Opinion | Disinformation Is Not the Real Problem With Democracy


“It often happens in democratic countries,” he continues,

that many men who have the desire or the need to associate cannot do it, because all being very small and lost in the crowd, they do not see each other and do not know where to find each other. Up comes a newspaper that exposes to their view the sentiment or the idea that had been presented to each of them simultaneously but separately. All are immediately directed toward that light, and those wandering spirits who had long sought each other in the shadows finally meet each other and unite.

A vibrant press is one of the forces that helps shape individuals into members of a community with responsibilities and obligations toward that community. It acculturates them into political life and ties them to other, like-minded people.

That’s one reason that throughout American history, whenever there is a reform movement, there are newspapers and journalists associated with that reform movement, whether it’s the temperance movement or the abolition movement or the labor movement.

One of the most striking aspects of the modern information environment, as many people have observed, is the almost total collapse of local and even regional news outlets. Where once every town or city of even minor consequence had a newspaper — with reporters who helped the community understand itself through their work — now there are large parts of the country that exist in news deserts, where there is little coverage of anything, from local government to local events.

I think that this decline has played an important role in undermining America’s democratic institutions, as well as the public’s faith in democracy. It’s not just that the collapse of local news has made it harder to hold any number of public officials accountable — contributing to general cynicism about the ability of government to do anything constructive — but that Americans increasingly lack the information they need to participate in the political process in their communities.

“As Americans have shifted away from local news, turnout in state and local elections has fallen,” notes Brookings, “and communities that have lost reporters have seen fewer candidates run for local office.”

Americans have turned to national news and national news outlets to close the gap, but these larger institutions can’t replace what has been lost.
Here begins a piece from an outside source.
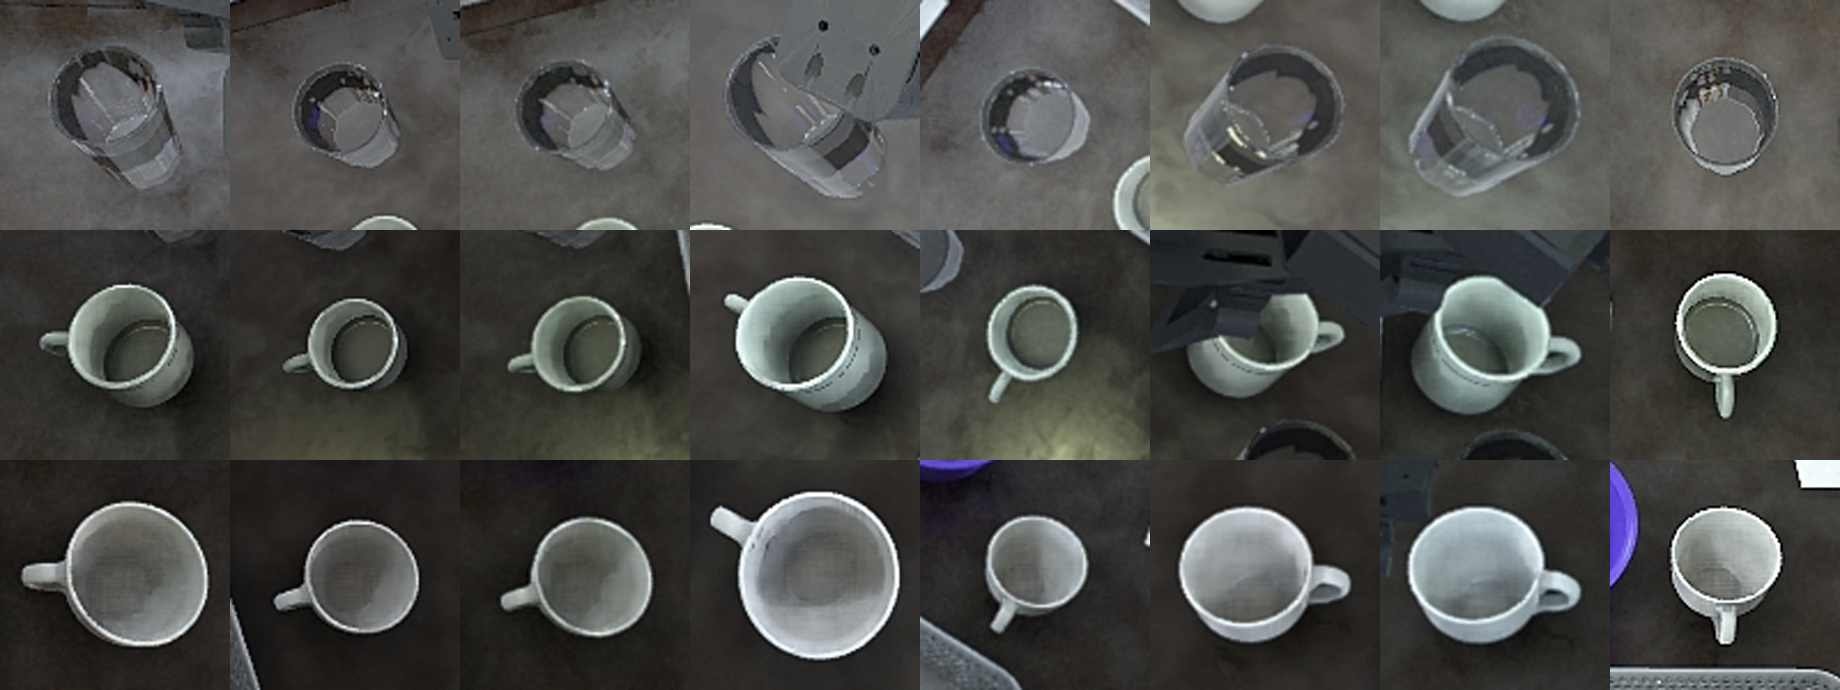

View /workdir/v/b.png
By virtue of proximity, I can respond more easily when a local official is accused of wrongdoing. The same isn’t true of a member of Congress, especially if they aren’t my own. The information we get from national outlets is valuable, but it can also leave us feeling hopeless and impotent. And it can contribute to “political hobbyism,” a tendency to treat politics not as a cause for action and an essential part of citizenship, but as a game where the only goal — the only objective — is to somehow embarrass and humiliate our enemies.

There has always been an element of entertainment in politics — it’s part of living in a mass democracy — but the total devolution of politics into entertainment may have something to do with the absence of institutions that link our political awareness to something more local, something more concrete, than national political conflict.